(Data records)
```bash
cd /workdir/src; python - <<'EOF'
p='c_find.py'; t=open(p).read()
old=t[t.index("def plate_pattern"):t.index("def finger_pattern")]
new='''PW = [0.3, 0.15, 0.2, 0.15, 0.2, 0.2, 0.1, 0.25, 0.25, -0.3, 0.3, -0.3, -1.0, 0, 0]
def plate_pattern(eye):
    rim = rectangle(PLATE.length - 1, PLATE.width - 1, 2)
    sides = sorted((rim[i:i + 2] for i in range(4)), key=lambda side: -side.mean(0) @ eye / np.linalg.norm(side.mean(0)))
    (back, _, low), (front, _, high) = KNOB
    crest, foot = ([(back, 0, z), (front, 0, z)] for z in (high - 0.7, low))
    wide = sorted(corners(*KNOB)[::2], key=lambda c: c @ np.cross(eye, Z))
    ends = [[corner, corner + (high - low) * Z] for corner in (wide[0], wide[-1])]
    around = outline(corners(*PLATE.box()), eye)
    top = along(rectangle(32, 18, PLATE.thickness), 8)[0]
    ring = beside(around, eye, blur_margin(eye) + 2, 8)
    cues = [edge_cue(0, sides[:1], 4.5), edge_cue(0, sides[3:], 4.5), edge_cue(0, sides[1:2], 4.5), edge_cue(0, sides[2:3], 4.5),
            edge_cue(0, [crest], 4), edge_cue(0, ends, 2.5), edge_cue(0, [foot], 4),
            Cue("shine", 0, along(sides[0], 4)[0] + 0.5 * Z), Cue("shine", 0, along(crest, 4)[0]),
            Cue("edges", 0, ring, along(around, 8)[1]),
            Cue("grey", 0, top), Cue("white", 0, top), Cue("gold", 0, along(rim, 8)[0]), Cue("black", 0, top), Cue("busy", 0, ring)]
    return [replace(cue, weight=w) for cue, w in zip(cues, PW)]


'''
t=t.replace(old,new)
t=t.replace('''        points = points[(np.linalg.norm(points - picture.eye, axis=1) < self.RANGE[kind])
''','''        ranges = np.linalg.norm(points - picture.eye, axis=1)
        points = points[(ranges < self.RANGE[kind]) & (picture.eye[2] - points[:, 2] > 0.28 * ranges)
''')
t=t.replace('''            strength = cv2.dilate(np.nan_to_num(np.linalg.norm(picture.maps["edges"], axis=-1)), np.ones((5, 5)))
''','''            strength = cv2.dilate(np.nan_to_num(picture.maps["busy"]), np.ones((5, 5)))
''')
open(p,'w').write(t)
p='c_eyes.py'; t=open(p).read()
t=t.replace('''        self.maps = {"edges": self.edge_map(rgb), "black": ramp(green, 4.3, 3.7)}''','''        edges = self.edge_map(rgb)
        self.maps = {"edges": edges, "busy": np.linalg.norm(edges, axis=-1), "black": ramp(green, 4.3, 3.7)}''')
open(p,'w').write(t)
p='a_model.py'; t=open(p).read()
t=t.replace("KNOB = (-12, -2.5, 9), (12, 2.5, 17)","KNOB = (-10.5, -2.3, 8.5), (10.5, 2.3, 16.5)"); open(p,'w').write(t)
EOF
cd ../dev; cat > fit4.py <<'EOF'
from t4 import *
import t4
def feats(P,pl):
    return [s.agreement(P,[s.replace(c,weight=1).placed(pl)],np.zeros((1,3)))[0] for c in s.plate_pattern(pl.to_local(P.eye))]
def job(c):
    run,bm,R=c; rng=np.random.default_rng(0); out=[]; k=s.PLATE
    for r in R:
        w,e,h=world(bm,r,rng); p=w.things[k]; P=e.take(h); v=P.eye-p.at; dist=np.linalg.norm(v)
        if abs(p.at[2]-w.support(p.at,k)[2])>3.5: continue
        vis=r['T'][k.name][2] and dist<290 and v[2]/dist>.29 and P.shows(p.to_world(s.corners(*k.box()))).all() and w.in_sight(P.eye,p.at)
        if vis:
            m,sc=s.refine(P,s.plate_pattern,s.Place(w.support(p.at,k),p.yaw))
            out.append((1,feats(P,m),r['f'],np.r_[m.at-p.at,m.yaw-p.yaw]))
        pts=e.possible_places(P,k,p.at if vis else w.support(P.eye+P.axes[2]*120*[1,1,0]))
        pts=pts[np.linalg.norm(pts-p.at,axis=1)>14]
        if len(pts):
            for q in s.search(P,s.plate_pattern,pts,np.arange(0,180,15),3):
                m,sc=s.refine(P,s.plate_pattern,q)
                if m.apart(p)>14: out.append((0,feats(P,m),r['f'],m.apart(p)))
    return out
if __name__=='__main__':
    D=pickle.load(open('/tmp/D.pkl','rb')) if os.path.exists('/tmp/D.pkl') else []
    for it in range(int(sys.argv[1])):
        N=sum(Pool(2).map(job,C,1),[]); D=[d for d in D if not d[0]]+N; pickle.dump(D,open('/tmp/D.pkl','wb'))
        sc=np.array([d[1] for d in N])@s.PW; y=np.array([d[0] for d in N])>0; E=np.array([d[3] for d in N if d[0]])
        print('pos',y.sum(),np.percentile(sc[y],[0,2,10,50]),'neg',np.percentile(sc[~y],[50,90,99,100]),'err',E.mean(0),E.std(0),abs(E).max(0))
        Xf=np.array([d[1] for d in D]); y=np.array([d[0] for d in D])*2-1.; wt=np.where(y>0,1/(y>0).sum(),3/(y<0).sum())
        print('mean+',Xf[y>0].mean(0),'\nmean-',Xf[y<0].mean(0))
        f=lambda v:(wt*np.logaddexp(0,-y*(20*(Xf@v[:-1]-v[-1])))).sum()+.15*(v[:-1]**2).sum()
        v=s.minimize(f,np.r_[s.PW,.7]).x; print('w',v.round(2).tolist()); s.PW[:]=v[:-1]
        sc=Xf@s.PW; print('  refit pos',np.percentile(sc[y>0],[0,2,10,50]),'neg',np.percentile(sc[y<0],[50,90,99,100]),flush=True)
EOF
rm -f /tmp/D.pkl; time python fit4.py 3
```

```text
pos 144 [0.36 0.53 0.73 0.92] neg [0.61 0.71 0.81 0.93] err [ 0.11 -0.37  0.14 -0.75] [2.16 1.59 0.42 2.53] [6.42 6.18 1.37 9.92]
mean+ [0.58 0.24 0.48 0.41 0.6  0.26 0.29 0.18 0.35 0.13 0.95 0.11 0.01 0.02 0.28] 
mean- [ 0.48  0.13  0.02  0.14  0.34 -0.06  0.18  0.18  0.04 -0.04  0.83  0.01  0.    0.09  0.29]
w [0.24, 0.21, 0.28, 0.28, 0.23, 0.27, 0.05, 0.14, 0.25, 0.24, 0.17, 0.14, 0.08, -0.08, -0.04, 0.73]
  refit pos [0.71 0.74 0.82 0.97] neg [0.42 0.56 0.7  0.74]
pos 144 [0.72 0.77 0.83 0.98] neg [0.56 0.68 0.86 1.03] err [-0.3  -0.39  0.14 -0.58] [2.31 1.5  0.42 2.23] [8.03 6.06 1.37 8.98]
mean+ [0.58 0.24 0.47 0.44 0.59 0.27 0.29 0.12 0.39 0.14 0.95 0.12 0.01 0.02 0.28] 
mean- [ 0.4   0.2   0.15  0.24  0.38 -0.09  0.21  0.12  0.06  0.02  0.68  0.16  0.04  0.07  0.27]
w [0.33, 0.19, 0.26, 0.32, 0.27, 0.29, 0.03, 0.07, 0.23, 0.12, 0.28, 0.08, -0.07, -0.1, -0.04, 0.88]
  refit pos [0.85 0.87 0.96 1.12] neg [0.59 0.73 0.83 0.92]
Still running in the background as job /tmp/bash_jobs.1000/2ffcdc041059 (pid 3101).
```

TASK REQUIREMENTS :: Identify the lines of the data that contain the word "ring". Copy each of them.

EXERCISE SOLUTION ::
    ring = beside(around, eye, blur_margin(eye) + 2, 8)
            Cue("edges", 0, ring, along(around, 8)[1]),
            Cue("grey", 0, top), Cue("white", 0, top), Cue("gold", 0, along(rim, 8)[0]), Cue("black", 0, top), Cue("busy", 0, ring)]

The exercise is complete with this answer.